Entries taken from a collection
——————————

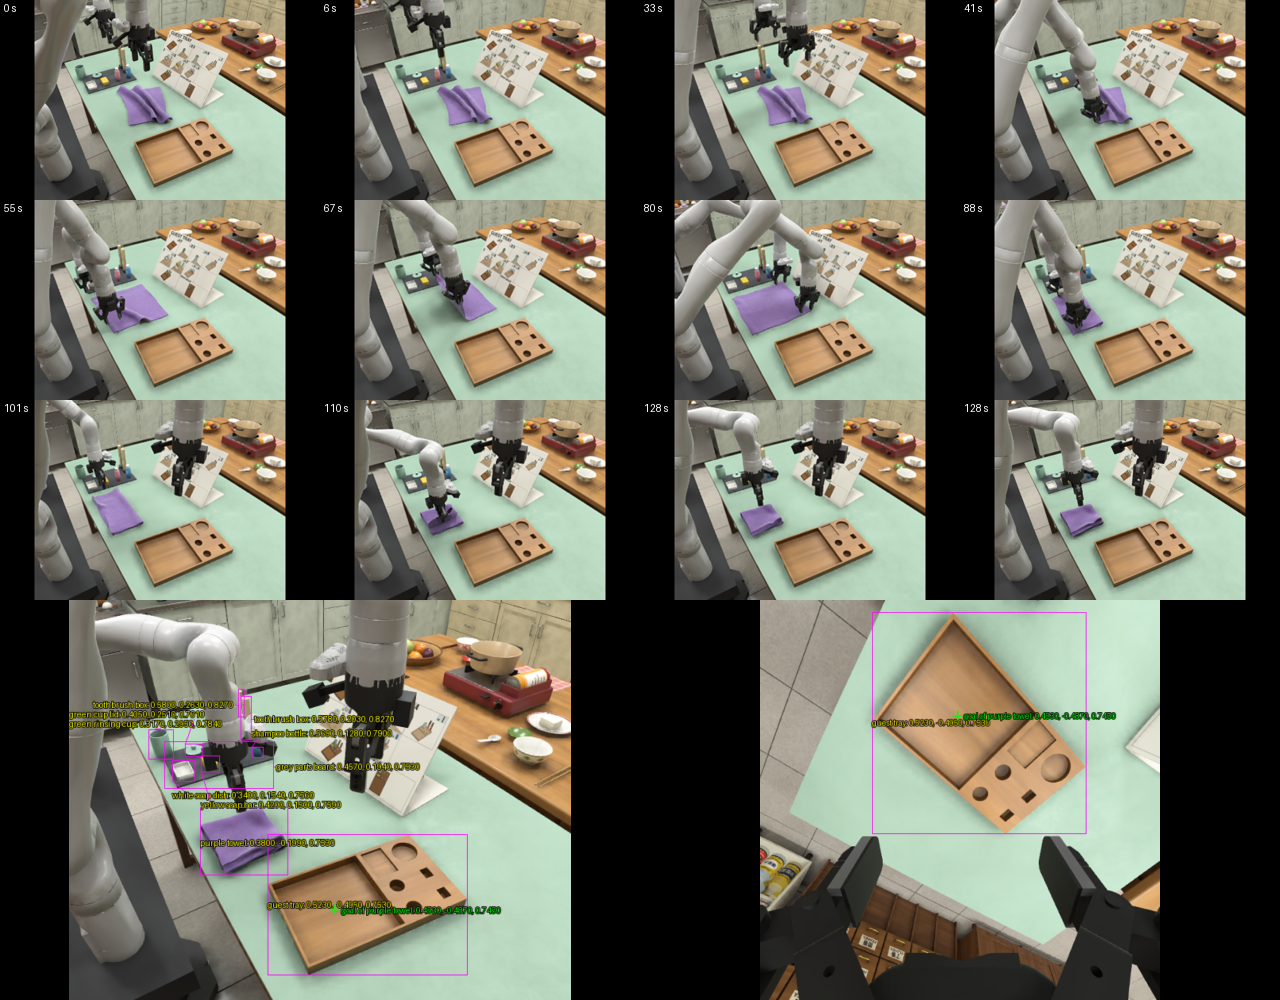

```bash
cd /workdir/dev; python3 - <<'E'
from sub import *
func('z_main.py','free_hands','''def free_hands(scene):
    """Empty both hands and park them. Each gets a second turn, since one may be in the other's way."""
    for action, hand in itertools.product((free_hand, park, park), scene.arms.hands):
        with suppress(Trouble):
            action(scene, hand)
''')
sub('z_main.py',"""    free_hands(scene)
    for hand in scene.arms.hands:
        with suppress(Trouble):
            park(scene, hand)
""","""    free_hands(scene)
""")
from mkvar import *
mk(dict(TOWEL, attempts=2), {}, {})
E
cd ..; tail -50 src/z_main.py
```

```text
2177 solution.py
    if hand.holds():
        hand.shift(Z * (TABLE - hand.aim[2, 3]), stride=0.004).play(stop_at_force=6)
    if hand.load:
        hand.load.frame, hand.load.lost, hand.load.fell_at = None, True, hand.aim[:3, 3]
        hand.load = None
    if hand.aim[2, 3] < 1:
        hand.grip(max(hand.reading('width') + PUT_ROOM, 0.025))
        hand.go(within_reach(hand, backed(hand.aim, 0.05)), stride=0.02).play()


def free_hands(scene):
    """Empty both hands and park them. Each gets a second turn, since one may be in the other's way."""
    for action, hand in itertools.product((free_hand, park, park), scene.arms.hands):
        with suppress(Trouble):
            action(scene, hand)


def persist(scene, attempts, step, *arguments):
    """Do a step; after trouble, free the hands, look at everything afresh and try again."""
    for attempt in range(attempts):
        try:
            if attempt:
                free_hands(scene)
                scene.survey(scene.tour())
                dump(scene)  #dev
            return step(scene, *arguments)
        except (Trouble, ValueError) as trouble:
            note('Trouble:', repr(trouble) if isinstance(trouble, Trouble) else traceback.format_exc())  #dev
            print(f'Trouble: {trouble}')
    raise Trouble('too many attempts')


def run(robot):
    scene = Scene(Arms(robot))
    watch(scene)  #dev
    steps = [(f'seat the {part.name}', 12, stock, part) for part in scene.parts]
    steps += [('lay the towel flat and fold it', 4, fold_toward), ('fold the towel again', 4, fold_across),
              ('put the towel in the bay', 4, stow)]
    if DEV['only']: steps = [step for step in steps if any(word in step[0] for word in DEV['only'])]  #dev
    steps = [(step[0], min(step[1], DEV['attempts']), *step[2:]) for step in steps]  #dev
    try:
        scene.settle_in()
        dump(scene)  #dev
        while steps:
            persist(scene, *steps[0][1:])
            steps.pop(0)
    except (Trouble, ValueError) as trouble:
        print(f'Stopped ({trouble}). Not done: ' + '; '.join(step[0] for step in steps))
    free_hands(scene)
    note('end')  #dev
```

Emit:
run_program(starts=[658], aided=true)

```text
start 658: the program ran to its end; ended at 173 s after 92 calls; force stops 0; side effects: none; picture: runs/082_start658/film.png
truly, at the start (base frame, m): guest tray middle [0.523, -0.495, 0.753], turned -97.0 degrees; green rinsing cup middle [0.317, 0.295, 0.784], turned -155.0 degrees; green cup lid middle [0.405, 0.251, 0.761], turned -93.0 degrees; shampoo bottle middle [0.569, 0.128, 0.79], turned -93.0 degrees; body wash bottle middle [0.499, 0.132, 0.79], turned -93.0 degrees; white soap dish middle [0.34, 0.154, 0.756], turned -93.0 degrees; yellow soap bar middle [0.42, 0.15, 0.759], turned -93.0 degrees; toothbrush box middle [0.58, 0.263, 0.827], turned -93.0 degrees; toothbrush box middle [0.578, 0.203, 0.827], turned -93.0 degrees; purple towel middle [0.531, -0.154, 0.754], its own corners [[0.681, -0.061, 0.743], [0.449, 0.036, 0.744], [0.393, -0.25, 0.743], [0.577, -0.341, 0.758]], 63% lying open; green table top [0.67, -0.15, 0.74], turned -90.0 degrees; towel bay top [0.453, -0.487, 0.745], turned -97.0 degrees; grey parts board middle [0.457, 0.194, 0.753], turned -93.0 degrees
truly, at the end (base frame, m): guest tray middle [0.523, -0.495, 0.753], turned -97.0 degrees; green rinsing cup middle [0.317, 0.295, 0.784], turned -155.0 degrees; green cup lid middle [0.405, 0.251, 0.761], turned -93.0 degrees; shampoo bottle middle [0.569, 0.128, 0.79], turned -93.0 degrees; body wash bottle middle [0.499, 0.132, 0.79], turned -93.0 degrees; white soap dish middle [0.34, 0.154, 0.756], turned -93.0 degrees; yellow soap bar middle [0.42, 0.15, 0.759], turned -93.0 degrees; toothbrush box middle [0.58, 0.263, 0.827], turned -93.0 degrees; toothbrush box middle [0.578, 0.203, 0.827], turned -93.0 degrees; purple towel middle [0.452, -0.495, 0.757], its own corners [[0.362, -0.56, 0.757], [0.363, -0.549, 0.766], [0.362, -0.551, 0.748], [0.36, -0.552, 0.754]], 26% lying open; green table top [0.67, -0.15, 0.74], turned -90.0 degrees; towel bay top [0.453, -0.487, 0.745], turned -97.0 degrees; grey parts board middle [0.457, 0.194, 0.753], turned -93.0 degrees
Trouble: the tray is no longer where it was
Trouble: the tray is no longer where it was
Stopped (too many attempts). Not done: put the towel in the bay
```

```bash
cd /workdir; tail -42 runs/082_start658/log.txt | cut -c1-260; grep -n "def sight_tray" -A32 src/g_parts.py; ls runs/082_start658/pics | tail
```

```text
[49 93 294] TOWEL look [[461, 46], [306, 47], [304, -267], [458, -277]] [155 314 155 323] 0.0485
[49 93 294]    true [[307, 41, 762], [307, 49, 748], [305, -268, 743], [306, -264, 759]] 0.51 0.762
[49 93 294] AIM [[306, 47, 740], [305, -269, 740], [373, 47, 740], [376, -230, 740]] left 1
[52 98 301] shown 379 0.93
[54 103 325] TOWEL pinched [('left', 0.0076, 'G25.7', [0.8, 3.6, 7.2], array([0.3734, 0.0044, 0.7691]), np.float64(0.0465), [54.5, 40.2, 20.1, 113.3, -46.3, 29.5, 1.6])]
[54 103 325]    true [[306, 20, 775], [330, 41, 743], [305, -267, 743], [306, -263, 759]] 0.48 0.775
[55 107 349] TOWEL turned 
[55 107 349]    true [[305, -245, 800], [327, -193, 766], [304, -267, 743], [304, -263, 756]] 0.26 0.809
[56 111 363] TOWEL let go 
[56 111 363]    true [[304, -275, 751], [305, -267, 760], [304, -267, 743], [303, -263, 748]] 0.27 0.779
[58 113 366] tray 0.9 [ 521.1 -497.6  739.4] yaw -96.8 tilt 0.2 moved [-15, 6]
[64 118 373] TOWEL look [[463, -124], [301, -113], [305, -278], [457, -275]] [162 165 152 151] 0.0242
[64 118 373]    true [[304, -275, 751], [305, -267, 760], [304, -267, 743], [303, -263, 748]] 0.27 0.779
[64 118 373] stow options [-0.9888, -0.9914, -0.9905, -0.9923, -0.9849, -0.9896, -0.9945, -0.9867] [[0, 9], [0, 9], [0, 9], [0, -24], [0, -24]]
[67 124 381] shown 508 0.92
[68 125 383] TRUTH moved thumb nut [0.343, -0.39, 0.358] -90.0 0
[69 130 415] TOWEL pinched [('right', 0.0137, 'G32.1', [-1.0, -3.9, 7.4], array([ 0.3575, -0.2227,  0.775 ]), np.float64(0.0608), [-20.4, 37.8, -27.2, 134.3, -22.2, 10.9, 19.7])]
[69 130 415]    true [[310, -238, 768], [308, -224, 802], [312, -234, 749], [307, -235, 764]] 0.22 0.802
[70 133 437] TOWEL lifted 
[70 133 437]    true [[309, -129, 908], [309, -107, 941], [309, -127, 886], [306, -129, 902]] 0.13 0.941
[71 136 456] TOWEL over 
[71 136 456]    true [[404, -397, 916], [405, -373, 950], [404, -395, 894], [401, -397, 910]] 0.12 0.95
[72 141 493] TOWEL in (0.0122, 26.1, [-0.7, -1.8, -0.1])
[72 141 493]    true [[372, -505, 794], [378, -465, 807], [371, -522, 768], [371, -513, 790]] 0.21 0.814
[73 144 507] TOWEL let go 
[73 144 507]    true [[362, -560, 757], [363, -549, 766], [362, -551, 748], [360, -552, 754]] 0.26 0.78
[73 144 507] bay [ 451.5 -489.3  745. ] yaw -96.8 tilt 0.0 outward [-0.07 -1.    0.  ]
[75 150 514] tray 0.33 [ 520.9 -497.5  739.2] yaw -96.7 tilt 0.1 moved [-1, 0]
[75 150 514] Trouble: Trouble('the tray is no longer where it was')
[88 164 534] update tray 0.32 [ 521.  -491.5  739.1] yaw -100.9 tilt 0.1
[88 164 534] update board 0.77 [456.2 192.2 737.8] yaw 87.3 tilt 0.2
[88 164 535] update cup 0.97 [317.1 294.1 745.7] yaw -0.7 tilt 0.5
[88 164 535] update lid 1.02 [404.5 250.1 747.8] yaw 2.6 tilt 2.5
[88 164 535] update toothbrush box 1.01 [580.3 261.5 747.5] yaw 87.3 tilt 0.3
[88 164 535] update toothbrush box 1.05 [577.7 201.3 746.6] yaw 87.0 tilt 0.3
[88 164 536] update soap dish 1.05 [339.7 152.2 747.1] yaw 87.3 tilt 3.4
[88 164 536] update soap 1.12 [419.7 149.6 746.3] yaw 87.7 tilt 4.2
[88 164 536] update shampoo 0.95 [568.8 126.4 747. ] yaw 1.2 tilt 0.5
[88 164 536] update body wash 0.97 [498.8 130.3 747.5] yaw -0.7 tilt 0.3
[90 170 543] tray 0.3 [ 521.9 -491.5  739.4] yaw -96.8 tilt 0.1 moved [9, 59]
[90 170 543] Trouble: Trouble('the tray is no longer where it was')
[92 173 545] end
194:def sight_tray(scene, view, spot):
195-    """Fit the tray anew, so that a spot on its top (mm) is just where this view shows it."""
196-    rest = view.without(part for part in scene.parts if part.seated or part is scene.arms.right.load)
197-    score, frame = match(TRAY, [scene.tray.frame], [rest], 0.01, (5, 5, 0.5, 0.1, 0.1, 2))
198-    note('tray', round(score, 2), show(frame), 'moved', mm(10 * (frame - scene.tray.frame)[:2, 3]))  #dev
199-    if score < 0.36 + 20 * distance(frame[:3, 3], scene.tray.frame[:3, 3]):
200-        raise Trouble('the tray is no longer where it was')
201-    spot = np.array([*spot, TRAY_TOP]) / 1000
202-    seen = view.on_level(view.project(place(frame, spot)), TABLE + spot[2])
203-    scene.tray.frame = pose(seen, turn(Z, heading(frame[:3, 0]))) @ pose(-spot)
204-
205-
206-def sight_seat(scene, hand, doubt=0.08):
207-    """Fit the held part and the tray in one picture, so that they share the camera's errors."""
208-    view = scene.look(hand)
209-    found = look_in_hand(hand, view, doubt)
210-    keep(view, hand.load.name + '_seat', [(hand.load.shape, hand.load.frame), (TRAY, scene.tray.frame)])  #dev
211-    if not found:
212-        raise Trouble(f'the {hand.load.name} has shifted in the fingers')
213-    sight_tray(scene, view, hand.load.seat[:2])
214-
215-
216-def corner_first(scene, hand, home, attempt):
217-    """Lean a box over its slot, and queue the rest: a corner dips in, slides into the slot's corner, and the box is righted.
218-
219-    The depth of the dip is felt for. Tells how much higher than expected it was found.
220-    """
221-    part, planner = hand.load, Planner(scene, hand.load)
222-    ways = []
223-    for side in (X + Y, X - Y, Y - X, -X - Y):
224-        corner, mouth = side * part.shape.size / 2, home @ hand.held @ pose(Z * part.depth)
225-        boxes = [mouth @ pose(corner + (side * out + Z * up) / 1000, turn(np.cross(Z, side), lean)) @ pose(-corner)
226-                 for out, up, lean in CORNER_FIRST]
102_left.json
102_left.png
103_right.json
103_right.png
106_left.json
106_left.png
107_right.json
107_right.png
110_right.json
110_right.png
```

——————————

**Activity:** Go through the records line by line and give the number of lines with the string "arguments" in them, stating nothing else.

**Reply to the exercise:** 2